Results of a study in mice by researchers at the University of California, San Diego strongly suggest that the protein kinase JNK1 plays a key role in the development of retinopathy in premature infants. Their findings, reported online the week of May 4-9 in advance of print in the Proceedings of the National Academy of Sciences (PNAS), may lead to an effective way to treat the leading cause of childhood blindness in industrialized countries using JNK1 inhibitors.
Retinopathy, damage to the thin layer of cells at the back of the eyeball where light is converted into neural signals sent to the brain, is often caused by the growth of abnormal blood vessels and can lead to loss of vision. Retinopathy of prematurity (ROP) affects infants exposed to high oxygen concentrations as a part of the essential treatment they receive to allow their lungs and other organs to develop after premature birth.
"Paradoxically, it isn't high oxygen levels that damage the retina," explained first author Monica Guma, MD, PhD, of the departments of pharmacology and pathology at the UC San Diego School of Medicine. "Rather, the premature retina is first exposed to a high-oxygen environment and becomes accustomed to it.
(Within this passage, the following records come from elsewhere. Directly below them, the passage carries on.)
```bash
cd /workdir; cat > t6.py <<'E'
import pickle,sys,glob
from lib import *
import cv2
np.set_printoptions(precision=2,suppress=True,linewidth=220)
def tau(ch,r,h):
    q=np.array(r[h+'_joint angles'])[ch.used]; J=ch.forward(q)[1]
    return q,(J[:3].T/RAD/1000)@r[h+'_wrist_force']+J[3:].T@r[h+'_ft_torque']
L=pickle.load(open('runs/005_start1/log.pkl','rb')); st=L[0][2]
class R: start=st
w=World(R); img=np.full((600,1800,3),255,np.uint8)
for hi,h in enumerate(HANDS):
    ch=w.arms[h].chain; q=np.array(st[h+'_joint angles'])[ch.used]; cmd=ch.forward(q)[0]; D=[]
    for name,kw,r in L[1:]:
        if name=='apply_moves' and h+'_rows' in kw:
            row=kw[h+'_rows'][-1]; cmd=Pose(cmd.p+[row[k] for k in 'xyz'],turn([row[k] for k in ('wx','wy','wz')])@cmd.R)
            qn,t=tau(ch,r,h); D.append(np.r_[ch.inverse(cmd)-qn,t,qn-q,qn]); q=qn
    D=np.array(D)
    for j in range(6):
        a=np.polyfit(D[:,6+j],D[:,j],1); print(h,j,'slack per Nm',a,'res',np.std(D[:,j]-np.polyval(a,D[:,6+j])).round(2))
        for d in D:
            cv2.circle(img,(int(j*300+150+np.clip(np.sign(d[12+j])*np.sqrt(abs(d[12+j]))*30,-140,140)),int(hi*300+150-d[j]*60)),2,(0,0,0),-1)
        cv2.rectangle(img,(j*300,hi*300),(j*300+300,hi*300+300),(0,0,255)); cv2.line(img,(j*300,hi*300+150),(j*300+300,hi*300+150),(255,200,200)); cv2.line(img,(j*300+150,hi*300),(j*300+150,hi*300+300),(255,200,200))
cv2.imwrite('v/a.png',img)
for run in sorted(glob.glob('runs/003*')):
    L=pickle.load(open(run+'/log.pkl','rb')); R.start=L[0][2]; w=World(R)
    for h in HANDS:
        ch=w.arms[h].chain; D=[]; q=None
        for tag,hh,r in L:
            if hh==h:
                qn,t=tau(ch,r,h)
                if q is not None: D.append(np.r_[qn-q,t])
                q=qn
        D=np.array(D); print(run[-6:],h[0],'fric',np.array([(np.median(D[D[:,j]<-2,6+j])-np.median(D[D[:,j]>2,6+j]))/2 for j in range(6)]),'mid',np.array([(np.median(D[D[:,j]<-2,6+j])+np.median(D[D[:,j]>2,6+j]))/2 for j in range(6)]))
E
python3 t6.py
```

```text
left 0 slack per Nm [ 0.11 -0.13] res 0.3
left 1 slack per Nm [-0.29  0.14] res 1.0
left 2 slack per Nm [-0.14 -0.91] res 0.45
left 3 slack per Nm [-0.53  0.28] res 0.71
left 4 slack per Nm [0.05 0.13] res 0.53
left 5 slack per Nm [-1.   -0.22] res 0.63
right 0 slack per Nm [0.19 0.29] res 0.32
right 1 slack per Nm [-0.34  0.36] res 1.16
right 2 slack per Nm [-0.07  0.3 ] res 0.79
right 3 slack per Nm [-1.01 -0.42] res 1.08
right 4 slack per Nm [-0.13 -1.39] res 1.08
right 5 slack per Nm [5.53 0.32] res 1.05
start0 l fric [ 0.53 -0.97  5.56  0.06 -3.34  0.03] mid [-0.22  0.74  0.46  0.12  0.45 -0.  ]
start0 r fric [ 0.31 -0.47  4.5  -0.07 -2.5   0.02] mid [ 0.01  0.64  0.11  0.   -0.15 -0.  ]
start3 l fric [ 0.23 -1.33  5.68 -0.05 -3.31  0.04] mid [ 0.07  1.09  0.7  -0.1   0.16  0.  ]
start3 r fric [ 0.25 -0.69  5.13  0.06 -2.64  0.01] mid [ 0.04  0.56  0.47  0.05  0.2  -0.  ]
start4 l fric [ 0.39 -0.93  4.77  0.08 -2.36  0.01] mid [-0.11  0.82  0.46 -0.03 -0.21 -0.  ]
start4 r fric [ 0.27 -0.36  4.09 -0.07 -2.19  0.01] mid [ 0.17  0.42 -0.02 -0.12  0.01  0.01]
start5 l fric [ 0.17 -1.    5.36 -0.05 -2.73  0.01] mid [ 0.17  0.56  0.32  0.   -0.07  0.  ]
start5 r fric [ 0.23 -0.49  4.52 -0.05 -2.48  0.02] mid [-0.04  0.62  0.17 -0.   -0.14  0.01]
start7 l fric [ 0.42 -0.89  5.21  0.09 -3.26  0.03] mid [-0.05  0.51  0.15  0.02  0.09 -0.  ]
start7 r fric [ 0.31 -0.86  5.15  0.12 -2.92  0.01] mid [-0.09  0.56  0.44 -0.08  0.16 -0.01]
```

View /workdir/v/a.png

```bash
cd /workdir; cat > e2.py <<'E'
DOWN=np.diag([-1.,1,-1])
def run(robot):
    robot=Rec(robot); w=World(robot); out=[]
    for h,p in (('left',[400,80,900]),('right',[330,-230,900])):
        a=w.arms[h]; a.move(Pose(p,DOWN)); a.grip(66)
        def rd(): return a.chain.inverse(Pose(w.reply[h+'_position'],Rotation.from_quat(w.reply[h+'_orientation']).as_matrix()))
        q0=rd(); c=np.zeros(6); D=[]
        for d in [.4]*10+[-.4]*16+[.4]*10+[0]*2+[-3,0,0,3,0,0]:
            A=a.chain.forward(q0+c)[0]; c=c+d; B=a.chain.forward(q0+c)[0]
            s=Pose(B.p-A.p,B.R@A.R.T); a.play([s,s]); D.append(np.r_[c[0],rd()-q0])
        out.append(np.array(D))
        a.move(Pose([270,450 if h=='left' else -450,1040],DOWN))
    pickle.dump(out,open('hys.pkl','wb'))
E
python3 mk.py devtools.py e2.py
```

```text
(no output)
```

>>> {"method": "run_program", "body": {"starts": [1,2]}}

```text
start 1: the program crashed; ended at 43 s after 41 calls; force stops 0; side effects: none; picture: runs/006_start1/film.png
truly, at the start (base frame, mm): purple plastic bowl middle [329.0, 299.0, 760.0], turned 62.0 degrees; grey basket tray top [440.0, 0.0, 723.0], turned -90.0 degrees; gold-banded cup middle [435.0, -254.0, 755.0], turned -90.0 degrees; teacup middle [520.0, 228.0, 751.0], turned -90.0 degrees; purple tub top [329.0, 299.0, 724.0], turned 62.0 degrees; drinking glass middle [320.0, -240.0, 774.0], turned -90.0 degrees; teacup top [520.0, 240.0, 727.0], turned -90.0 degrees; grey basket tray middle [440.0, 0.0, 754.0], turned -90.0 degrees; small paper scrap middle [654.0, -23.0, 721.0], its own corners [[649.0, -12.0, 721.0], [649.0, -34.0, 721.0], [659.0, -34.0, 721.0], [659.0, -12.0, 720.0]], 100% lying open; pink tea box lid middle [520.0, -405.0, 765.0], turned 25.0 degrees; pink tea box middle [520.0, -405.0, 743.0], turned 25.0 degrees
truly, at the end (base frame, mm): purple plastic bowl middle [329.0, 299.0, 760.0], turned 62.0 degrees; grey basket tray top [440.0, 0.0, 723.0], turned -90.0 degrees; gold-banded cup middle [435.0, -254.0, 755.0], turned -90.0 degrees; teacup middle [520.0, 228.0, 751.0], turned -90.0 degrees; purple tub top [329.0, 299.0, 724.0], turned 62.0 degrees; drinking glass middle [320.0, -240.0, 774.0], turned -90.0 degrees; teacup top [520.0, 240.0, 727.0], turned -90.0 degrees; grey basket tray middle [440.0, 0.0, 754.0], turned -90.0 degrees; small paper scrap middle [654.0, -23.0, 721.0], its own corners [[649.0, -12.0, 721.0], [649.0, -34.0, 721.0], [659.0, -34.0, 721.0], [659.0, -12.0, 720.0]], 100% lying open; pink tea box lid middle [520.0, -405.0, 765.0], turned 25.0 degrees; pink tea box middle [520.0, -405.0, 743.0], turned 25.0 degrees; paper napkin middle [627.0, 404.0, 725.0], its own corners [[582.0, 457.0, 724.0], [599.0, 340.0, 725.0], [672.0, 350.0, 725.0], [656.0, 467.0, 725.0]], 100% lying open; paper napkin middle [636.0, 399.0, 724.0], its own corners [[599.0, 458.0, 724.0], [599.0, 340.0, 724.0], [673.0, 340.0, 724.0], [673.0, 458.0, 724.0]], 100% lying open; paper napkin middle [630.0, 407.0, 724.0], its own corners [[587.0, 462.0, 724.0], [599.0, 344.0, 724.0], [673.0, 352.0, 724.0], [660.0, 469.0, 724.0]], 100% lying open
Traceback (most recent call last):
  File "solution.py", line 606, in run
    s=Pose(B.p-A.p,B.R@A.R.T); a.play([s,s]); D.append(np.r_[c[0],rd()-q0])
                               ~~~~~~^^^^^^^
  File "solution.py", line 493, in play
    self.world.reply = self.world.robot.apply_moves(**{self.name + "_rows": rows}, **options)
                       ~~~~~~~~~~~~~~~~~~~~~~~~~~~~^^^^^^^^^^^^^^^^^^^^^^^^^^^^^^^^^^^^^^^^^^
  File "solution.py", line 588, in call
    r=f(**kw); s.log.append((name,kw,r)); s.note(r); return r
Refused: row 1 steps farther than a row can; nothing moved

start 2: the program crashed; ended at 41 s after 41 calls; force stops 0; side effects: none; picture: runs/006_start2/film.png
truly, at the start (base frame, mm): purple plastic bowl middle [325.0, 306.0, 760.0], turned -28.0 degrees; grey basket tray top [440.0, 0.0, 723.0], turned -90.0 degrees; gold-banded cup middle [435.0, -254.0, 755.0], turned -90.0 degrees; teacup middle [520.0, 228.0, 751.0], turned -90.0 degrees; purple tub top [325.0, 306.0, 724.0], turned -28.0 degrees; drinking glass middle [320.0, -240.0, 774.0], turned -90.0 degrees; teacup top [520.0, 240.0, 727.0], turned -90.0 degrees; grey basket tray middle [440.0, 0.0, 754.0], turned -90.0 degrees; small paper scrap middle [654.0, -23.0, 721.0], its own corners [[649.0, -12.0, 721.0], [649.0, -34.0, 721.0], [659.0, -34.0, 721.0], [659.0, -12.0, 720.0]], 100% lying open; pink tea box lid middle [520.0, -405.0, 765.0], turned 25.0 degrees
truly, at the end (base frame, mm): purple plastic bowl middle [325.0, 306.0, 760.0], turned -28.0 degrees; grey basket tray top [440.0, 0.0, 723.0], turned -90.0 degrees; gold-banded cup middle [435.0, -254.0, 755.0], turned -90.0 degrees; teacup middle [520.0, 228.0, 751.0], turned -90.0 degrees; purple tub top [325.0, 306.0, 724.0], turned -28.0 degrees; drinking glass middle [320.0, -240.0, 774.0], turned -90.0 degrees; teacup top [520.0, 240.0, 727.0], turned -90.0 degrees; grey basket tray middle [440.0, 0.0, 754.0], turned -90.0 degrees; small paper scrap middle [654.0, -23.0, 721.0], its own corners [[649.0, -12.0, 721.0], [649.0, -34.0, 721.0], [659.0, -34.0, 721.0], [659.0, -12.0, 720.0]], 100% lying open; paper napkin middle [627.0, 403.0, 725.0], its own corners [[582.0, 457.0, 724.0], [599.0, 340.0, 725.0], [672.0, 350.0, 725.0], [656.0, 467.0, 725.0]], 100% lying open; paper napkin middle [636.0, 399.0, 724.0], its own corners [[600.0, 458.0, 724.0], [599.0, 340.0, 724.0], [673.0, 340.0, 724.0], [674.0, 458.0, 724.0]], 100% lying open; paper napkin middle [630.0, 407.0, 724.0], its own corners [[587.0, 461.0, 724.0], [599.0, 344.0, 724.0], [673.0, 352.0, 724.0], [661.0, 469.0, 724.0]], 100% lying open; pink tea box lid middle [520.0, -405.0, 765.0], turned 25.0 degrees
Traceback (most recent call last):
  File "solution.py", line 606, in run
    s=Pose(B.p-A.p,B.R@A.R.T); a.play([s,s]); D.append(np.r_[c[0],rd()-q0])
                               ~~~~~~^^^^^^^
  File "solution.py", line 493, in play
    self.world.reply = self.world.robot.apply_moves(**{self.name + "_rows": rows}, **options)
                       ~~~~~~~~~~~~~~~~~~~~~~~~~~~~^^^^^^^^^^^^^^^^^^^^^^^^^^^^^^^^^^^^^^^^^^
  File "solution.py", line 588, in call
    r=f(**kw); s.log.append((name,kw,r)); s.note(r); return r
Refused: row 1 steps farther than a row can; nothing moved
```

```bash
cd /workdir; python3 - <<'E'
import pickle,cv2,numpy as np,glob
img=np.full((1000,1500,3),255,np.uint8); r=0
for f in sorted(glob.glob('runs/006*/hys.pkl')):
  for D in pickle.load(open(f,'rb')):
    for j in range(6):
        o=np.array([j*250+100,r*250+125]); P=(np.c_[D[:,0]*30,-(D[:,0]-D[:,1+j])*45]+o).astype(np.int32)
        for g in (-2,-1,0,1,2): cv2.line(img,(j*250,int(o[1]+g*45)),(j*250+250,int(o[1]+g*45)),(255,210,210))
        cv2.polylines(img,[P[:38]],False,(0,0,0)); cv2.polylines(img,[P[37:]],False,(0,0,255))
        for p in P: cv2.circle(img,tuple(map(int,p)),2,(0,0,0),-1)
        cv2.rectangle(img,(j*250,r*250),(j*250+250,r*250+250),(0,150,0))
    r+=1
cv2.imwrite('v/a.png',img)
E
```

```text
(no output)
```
When the infant is more mature and is returned to a 'normal' oxygen environment, the retina reacts to this hypoxia – or decrease in oxygen availability – as a stress."
The JNK group of protein kinases – discovered in the lab of principal investigator Michael Karin in 1993 – responds to the stress of hypoxia by inducing the over-production of vascular endothelial growth factor (VEGF), which promotes the growth of blood cells. In ROP, as well as in diabetic retinopathy or age-related macular degeneration, this results in vision loss due to aberrant angiogenesis, or unregulated growth of new capillaries from pre-existing blood vessels.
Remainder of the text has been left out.